Now, for the sake of completing the illustration, some of us live a dualistic, compartmental life, where we act one way with our Christian friends and on Sunday, and then the rests of the week and outside of church, we act a completely different way. What does this do? This gives you no audience and no message. You become a hypocrite because you cannot be in two worlds. Here's what the balanced life looks like, the final graphic. Paul says, "So, whether you eat or drink, or whatever you do, do all to the glory of God. Give no offense to Jews or to Greeks or to the church of God, just as I try to please everyone in everything I do, not seeking my own advantage, but that of many, that they may be saved. Be imitators of me, as I am of Christ".

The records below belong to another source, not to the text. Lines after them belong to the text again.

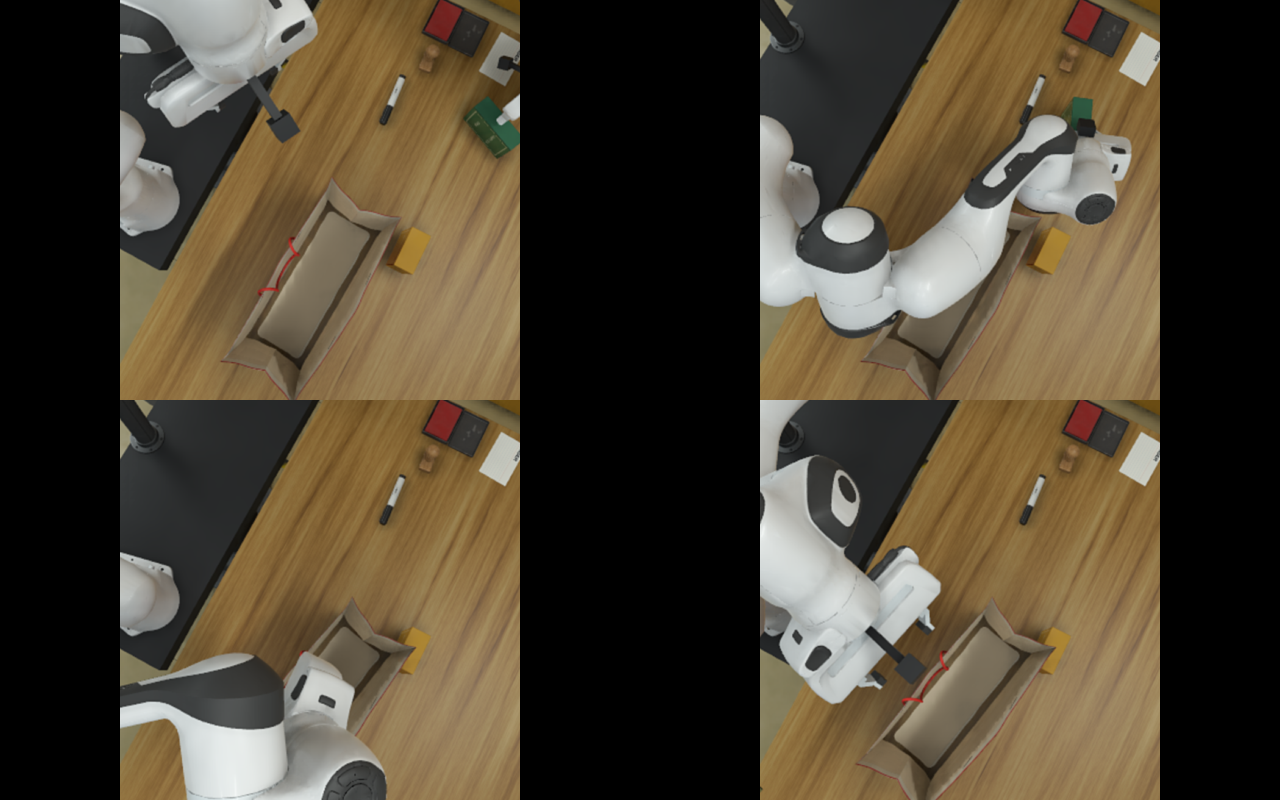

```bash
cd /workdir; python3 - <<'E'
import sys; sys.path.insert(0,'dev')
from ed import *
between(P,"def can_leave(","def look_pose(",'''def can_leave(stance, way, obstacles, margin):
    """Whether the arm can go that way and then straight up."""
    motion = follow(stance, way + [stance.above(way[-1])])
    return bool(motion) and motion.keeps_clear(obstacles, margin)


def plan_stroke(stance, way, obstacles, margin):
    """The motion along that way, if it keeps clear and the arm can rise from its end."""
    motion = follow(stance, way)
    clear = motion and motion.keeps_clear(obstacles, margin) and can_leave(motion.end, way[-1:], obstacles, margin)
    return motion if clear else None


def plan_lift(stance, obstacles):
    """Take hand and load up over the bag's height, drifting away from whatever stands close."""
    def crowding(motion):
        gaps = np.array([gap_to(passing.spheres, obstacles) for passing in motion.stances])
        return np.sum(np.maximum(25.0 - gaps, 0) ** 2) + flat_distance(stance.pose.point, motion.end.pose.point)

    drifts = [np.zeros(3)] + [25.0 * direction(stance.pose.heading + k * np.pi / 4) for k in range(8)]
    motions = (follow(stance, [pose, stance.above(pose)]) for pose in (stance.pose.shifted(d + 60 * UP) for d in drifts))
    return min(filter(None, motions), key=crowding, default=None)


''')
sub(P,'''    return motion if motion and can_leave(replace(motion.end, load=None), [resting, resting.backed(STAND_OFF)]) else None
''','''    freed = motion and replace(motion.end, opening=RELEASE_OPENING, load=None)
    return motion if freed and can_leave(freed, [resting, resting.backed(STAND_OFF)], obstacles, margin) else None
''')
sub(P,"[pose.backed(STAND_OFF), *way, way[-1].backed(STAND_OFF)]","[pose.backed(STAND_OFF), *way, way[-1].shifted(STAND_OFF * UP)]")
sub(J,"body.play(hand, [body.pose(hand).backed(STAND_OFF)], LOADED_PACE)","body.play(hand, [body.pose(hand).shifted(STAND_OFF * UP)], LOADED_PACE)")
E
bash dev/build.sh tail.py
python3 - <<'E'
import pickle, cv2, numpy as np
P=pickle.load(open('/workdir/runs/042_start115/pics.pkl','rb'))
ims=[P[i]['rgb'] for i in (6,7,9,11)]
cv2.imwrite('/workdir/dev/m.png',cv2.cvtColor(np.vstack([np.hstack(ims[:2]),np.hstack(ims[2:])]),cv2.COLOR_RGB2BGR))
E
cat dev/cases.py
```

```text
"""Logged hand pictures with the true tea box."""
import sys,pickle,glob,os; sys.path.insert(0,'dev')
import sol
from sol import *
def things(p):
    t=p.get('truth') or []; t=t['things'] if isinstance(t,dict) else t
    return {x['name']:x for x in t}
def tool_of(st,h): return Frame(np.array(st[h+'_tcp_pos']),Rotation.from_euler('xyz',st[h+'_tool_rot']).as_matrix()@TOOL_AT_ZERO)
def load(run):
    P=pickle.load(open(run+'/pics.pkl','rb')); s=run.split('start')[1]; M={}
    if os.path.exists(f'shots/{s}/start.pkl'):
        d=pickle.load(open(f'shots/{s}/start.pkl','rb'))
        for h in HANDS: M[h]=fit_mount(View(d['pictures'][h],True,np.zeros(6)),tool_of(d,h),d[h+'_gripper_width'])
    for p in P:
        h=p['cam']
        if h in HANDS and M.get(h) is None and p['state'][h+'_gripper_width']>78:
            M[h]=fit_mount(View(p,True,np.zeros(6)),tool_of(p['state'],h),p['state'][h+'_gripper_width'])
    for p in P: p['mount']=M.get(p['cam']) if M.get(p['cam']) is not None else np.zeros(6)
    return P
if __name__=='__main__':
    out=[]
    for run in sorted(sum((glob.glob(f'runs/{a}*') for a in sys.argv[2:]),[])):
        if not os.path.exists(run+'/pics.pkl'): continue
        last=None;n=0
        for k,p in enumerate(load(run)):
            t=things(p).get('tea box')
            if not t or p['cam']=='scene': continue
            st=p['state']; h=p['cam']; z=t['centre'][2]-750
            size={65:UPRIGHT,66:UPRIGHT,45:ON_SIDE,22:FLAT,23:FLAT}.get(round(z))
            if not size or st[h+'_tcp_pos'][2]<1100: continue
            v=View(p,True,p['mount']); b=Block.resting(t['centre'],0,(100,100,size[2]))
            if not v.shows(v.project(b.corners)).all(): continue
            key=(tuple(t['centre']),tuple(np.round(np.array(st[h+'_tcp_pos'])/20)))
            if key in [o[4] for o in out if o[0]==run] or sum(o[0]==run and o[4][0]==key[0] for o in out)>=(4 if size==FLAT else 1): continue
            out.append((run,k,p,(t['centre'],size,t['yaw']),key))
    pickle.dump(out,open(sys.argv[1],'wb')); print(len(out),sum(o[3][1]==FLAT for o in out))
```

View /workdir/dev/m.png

We don't hide from opportunities and have an us versus them mentality. Instead, we have a mentality that says we have been saved. We have been transformed. We have been recipients of grace. We now have freedom in Christ, but I will not be a prisoner to the freedom because I have a Lord who gave up his freedoms for his enemies, for me. And I will not be self-centered and I will not be self-focused because I imitate Christ, who gave up his rights. Paul gave up his rights because Christ gave up his rights, so I give up my rights so that more and more and more and more may hear and may know. I don't look to the interest of self, but to the interest of others, that they may be saved.

Not so that I can pat myself on the back and say, "Look at how loving I was. Look at all the things I gave up for people". But I do it because of what Christ did for me. He left perfect unity with the Father and took on flesh, and he shared the good news with anyone who would listen and even those who wouldn't. He forfeited what was rightfully his to accomplish his Father's will. He gave his life up for people who were at enmity with him so that they might be saved. He made a way possible where there was no other way. And he has given new hearts, and new understanding, and a hope, and a future, and a community of fellow believers who seek to encourage and urge one another on to run the race, remembering that there are many who do not yet know the truth.

After the resurrection and after the disciples had seen Christ in the upper room, they go out fishing. And Jesus meets them on the beach after they've been out all night fishing and probably wondering what's going to happen next. "Is this real? What's going to happen for us? Where do we fit in with this"? And Jesus pulls Peter aside, Peter who had denied Christ three times. And three times, he asked Peter, "Peter, do you love me? Peter, do you love me? Peter, do you love me"? And three times Peter says, "Yes Lord, yes Lord. You know that I love you". Jesus says, "If you love me, feed my sheep". Why? Is it because Jesus forgot he had to leave and there were sheep that needed to be fed? And somebody needed to go and get the mail? He'd forgotten about the mail, someone needed to take the garbage out? No.

See, Jesus's sheep are his people. He's showing Peter, "Peter, if you love me, then love my people. A new commandment I give you, love one another as I have loved you". It's new because Christ's love was different than any other person who had come before him. It gave more, it accomplished more. And if our identity is in him, then we can love with that love. Not from ourselves trying to gin this love up out of our own flesh, but it's a love because we know he first loved us, and we know the grace that he's given us, and we know the forgiveness that he's offered to us.

And so, we're not like Jonah, who hardens his heart and doesn't want the good news to go to the people. But we're like the Samaritan woman, who's forced to go out in the heat of the day and draw her water. And when Jesus tells her, "I can offer you living water. I am the Messiah that's come," she goes right back to the people who have cast her out of society and brings them the good news. Out of his love, not out of her love. Let no one seek his own good, but the good of his neighbor. Whatever you do, do all for the glory of God, for that is what you were created for. Glorify God and enjoy him forever.